Como funciona a mistura de cores

Esta ferramenta usa uma mistura aditiva no espaço de cores RGB. Os componentes RGB de cada cor são calculados como média ponderada por seus pesos. Isso simula a forma como a luz se mistura (como projetores que se sobrepõem), ao contrário da mistura subtrativa (como misturar tinta).

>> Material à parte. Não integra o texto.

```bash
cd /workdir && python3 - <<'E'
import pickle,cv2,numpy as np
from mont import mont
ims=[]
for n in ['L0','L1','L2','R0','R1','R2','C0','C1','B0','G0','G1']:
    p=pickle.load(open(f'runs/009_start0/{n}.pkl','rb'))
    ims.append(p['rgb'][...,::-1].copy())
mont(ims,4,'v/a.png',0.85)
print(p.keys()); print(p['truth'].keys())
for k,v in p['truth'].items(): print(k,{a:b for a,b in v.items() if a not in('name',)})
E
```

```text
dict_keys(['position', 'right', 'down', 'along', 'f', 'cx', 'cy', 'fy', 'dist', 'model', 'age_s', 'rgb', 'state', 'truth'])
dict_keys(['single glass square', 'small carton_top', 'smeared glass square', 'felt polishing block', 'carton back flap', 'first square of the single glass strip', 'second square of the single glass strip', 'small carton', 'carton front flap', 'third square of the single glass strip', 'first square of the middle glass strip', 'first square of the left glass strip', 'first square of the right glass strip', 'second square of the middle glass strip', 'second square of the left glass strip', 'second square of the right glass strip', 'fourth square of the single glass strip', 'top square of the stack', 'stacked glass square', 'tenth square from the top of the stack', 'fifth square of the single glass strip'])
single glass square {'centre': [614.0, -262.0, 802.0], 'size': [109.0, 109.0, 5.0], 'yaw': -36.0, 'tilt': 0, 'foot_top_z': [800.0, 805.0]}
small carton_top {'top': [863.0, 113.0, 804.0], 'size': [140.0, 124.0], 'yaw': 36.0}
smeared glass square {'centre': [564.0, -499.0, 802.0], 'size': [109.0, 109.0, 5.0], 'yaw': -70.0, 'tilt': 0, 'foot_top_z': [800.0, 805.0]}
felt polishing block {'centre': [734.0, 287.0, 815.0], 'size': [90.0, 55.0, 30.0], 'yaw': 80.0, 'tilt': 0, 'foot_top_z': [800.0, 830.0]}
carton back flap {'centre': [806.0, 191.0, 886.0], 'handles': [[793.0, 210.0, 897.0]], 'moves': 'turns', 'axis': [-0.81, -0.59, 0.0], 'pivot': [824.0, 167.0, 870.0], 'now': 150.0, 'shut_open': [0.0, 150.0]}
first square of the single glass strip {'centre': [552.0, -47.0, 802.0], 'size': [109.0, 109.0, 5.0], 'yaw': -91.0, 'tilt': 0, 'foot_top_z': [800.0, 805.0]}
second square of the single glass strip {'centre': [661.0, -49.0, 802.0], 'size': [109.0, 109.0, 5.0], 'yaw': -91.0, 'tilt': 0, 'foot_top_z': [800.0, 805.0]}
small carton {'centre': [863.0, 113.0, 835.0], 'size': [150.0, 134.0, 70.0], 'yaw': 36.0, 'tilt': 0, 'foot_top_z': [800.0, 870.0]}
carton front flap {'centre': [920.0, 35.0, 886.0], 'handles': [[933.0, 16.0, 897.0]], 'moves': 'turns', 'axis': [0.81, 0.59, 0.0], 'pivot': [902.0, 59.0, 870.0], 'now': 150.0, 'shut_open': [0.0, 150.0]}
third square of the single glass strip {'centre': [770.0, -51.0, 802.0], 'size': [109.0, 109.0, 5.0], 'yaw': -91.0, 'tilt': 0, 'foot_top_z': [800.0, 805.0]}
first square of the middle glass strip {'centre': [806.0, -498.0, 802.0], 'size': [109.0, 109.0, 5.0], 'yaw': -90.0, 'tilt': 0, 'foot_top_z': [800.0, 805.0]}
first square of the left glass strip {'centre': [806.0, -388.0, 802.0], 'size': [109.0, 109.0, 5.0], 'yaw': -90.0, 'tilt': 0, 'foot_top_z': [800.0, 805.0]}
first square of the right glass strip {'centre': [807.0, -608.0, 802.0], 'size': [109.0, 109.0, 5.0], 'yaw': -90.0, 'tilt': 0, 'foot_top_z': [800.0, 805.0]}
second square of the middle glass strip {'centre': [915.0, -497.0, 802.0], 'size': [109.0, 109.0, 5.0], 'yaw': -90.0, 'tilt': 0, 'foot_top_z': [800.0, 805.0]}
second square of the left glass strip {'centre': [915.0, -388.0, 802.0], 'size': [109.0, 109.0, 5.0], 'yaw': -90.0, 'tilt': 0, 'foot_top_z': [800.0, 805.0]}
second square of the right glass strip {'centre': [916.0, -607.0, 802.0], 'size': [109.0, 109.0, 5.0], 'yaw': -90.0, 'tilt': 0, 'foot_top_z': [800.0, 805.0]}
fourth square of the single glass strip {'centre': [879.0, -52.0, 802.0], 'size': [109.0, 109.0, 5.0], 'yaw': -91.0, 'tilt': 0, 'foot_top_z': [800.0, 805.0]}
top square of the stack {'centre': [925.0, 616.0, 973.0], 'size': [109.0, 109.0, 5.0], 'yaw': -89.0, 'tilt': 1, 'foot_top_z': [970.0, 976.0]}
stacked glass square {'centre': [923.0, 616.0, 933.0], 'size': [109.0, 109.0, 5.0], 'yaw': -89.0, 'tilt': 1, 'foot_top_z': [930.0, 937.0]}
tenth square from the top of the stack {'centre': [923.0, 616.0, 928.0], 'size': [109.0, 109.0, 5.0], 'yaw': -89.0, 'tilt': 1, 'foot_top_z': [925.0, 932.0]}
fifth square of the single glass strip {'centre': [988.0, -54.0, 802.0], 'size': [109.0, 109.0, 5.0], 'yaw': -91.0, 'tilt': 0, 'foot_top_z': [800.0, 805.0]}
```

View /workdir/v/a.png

Posso misturar mais de duas cores ?

Sim ! Clique em « + Adicionar uma cor » para adicionar até 8 cores. Use os controles deslizantes de peso para controlar a contribuição de cada cor à mistura.

Como usar

  1. Escolha suas cores : use os seletores para escolher cada cor. Clique em « + Adicionar uma cor » para adicionar mais espaços (até 8).
  2. Ajuste o peso de cada cor : arraste o controle deslizante sob cada cor para controlar sua contribuição na mistura final.
  3. Pré-visualize o resultado : a cor misturada é exibida em tempo real com seus valores hex, RGB e HSL.
  4. Copie a cor misturada : clique para copiar o valor hex ou RGB obtido, para usar no seu design ou no seu código.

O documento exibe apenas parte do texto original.